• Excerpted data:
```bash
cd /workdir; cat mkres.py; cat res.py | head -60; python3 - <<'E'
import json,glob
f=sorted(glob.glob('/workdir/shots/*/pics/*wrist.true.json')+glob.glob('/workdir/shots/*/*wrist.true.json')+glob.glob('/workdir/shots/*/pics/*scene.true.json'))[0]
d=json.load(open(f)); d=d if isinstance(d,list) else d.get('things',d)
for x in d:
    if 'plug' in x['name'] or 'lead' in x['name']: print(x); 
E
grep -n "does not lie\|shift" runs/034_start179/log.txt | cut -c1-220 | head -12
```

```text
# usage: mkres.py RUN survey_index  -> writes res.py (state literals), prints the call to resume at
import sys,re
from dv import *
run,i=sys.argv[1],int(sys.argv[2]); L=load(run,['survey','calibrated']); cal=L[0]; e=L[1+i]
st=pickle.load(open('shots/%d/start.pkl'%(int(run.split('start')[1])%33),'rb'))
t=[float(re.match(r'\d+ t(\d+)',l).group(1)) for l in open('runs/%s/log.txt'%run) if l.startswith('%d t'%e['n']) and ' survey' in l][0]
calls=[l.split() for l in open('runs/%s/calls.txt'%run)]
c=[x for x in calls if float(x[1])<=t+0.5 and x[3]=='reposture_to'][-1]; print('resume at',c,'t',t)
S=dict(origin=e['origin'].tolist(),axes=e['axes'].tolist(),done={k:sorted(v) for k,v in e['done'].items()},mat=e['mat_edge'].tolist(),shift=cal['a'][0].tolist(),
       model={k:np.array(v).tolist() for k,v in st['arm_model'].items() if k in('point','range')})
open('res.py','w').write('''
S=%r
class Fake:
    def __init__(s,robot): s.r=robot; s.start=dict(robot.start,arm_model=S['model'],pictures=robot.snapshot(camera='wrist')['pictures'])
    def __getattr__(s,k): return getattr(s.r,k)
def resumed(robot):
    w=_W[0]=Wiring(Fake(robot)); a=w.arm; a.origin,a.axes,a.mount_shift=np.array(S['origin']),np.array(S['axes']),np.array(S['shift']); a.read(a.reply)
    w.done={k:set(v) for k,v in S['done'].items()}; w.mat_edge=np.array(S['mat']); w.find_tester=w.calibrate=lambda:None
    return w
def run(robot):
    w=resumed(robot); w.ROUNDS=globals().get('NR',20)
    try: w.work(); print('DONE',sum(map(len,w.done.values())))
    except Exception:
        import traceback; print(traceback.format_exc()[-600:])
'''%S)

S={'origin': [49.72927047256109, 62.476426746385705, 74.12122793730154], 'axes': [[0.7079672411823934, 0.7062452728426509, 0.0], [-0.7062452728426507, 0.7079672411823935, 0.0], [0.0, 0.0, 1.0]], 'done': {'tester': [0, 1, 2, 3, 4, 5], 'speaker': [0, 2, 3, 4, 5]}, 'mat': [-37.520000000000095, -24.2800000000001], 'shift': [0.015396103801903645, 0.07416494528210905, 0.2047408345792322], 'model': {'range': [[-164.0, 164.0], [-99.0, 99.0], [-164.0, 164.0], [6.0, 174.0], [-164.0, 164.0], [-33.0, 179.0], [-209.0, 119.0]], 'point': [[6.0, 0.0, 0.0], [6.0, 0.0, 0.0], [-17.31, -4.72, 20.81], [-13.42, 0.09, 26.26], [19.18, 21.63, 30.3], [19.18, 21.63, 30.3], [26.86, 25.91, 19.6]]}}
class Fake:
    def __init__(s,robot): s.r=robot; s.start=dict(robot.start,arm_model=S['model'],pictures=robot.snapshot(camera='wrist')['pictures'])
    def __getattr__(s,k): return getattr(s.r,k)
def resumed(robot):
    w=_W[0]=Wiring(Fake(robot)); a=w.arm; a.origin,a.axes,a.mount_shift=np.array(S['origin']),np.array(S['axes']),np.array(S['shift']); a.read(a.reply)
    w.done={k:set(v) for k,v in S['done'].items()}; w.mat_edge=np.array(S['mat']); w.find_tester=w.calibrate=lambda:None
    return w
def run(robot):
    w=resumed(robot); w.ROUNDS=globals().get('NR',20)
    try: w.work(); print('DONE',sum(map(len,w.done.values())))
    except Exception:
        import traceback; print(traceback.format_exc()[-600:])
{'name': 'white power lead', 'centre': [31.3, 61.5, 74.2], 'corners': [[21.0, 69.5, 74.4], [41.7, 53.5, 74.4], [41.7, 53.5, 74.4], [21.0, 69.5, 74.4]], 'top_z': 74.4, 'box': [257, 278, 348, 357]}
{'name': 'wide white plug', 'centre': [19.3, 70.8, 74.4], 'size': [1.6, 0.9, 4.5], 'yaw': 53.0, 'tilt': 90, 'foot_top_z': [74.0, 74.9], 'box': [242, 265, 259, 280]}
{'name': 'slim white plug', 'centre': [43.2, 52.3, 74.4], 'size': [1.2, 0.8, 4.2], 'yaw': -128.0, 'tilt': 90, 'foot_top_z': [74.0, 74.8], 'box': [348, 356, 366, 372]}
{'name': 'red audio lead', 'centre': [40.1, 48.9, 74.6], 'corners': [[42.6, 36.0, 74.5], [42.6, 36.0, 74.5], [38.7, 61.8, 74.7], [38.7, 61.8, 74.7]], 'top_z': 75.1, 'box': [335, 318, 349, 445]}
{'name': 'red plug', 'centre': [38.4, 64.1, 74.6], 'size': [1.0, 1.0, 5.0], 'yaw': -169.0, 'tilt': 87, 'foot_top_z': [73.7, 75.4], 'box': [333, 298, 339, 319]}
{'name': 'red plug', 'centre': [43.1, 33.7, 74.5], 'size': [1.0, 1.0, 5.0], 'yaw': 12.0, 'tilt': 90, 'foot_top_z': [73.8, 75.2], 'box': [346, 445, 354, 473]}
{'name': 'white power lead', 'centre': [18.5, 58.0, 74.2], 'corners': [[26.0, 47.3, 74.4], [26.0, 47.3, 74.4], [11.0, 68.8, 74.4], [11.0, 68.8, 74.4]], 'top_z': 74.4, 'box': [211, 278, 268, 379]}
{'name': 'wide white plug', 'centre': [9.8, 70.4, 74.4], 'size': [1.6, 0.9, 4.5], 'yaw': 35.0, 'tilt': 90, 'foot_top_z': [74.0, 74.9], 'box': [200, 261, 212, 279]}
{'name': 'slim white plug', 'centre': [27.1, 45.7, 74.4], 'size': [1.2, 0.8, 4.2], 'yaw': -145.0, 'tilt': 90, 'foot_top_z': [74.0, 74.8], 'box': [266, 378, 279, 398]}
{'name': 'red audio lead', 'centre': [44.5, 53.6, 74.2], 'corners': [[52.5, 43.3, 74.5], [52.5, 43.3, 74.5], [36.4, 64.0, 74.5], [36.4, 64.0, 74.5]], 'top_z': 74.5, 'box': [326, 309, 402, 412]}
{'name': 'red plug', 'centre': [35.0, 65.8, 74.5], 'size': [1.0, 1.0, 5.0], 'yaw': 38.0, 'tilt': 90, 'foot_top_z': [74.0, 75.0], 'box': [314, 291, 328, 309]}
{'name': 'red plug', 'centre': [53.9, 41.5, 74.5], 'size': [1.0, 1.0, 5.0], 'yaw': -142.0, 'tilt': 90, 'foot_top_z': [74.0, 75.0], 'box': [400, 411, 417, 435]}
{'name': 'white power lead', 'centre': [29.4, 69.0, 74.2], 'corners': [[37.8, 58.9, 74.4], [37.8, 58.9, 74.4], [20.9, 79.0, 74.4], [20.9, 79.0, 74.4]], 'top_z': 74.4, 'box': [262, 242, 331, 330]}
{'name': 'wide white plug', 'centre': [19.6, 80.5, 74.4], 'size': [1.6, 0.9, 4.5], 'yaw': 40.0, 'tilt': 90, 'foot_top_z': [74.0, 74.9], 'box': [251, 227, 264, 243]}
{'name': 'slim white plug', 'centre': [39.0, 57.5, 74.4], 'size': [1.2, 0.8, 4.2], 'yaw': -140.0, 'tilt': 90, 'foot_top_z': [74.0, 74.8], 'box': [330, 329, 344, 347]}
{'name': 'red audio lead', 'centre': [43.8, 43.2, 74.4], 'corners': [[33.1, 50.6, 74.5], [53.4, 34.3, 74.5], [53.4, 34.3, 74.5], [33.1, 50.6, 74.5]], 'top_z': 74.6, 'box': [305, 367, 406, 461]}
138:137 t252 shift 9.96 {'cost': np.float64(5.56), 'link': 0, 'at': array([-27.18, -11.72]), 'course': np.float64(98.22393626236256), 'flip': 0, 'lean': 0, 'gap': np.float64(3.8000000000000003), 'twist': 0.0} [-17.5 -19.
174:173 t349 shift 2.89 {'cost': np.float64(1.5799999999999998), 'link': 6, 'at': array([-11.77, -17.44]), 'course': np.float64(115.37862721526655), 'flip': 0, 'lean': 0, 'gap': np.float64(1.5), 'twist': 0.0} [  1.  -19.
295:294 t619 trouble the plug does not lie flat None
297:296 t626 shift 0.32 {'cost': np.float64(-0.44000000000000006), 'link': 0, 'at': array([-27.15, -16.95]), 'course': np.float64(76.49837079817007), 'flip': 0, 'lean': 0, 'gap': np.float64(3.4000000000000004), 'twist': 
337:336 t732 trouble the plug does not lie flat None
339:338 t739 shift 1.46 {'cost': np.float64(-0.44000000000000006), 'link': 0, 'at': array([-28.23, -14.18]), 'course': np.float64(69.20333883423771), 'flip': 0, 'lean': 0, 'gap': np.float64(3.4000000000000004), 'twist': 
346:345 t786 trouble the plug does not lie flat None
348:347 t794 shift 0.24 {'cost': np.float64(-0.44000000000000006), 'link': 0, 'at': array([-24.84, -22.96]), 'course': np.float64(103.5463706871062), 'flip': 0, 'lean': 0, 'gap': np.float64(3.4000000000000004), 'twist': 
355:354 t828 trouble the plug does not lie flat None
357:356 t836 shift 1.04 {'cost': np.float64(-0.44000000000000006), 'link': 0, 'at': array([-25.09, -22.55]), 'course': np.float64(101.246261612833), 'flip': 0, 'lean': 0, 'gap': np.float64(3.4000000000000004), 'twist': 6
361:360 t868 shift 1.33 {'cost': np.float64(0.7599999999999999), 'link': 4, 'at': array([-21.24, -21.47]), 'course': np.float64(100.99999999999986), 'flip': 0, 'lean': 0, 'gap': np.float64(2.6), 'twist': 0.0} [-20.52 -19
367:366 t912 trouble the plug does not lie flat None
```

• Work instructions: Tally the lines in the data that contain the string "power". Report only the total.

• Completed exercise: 3